The growing Chinese assertiveness, ambition and muscle is a reality that can’t be overlooked, especially by New Delhi, which has fraught bilateral relations with Beijing, despite the May 2018 Wuhan summit. The Chinese economy is now five times that of India’s and the gap is increasing. Even to maintain the status quo, India needs to grow at 10 per cent and China at two per cent annually, which is inconceivable any time in the foreseeable future. China’s money power and influence peddling is evident in South Asia and Africa, a continent with which India has traditionally enjoyed warm ties. Beijing is busy developing a blue-water navy for the first time in its history and setting up military bases around India in Pakistan (Gwadar) and Djibouti.

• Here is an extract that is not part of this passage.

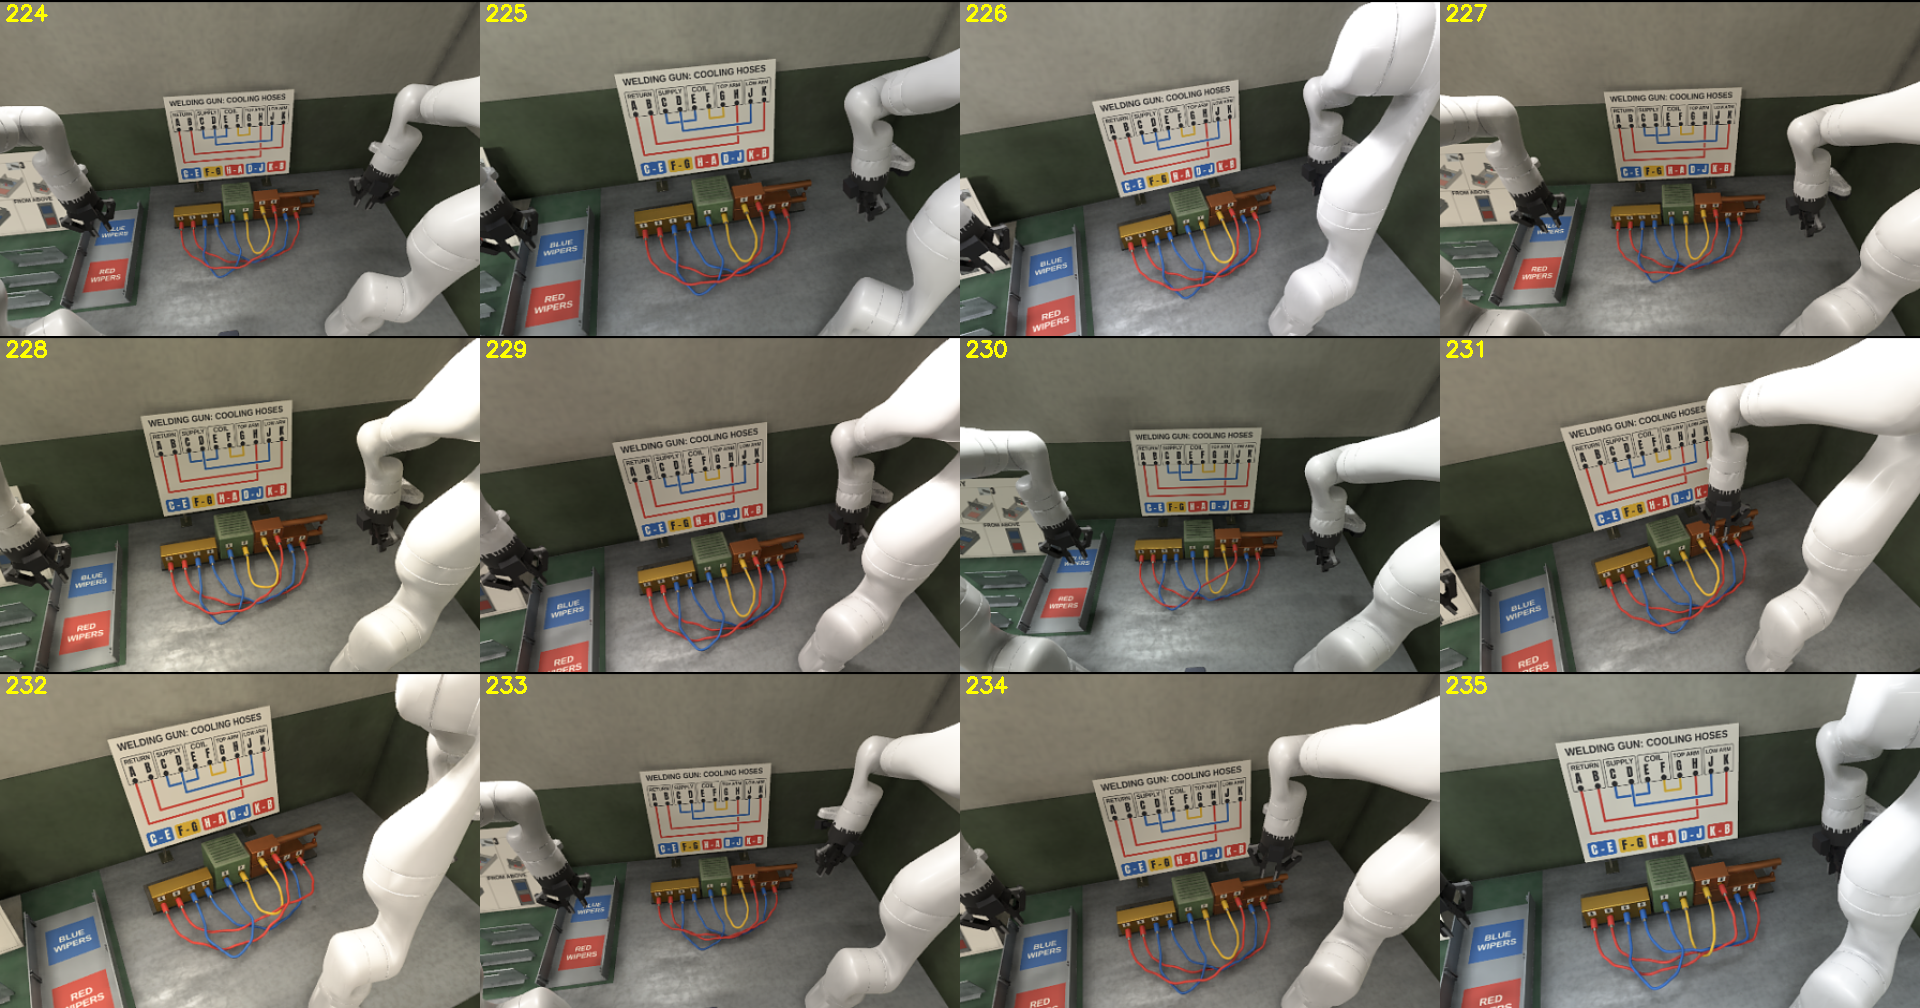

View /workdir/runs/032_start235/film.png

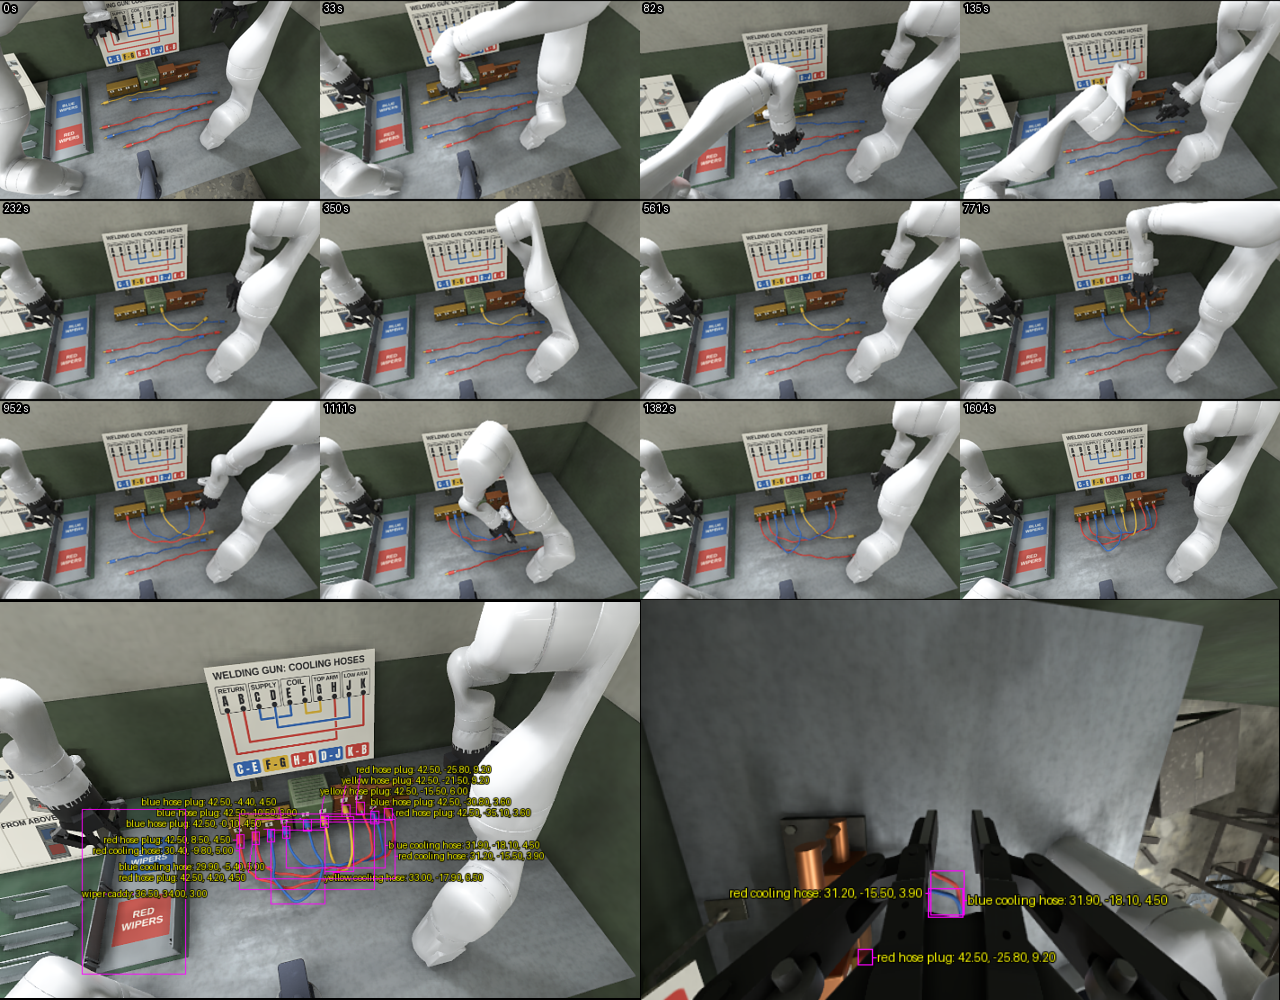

On issues of importance and concern to India like permanent membership of the UN Security Council and terrorism emanating from Pakistan, Brics (China and even Russia) has at best been paying lip service. Over 10 years the formulation of joint statements has more or less remained the same: “China and Russia reiterate the importance they attach to the status and role of Brazil, India and South Africa in international affairs and support their aspiration to play a greater role in the UN” (Xiamen summit 2017). For the first time, the Xiamen declaration “express(ed) concern on the — violence caused by the Taliban, ISIL/Daesh, the Haqqani Network, Lashkar-e-Tayyaba, Jaish-e-Mohammad, TTP and Hizbut-Tahrir”. Pakistan was not named. The impact, if any, is yet to be seen.
That said, while trilateral forums like RIC (Russia, India and China) and IBSA (India, Brazil and South Africa) have perhaps outlived their utility, Brics is steadily gaining in salience. India is rightly giving it due importance and has stayed fully engaged. However, New Delhi does need to guard against the inevitable Chinese attempts to hijack the Brics agenda. In time, there may be a good case for admitting tiger economies like South Korea and Indonesia to further expand the role, reach and standing of Brics.